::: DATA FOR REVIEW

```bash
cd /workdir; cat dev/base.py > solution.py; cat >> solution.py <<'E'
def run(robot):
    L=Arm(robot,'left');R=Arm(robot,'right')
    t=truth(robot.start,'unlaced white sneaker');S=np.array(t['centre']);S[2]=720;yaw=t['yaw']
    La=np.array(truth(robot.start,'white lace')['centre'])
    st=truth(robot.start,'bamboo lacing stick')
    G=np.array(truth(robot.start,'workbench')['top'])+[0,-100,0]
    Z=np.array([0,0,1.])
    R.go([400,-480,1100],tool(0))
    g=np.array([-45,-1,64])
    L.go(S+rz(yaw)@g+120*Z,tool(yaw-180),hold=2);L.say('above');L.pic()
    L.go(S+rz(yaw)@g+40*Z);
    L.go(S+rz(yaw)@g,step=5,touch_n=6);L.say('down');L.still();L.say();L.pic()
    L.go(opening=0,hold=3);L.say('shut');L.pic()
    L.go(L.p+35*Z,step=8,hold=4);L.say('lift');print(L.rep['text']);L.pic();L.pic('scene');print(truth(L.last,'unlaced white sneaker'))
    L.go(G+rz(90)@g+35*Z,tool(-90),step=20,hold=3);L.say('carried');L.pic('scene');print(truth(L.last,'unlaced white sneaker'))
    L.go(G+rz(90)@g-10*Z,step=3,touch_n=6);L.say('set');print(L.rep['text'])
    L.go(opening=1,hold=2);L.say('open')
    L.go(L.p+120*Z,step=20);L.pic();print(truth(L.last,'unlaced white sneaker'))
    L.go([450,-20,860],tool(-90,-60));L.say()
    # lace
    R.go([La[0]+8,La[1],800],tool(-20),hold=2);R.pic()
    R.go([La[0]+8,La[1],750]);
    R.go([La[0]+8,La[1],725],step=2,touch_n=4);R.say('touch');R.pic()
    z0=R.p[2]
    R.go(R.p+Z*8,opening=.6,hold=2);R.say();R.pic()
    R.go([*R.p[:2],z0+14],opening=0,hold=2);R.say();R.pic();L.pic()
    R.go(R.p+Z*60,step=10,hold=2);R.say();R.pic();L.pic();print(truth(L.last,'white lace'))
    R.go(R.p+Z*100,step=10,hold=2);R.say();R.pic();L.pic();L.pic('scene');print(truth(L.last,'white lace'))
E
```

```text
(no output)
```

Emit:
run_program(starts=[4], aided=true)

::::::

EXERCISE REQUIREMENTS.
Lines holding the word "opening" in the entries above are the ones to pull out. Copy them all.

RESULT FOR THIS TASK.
    L.go(opening=0,hold=3);L.say('shut');L.pic()
    L.go(opening=1,hold=2);L.say('open')
    R.go(R.p+Z*8,opening=.6,hold=2);R.say();R.pic()
    R.go([*R.p[:2],z0+14],opening=0,hold=2);R.say();R.pic();L.pic()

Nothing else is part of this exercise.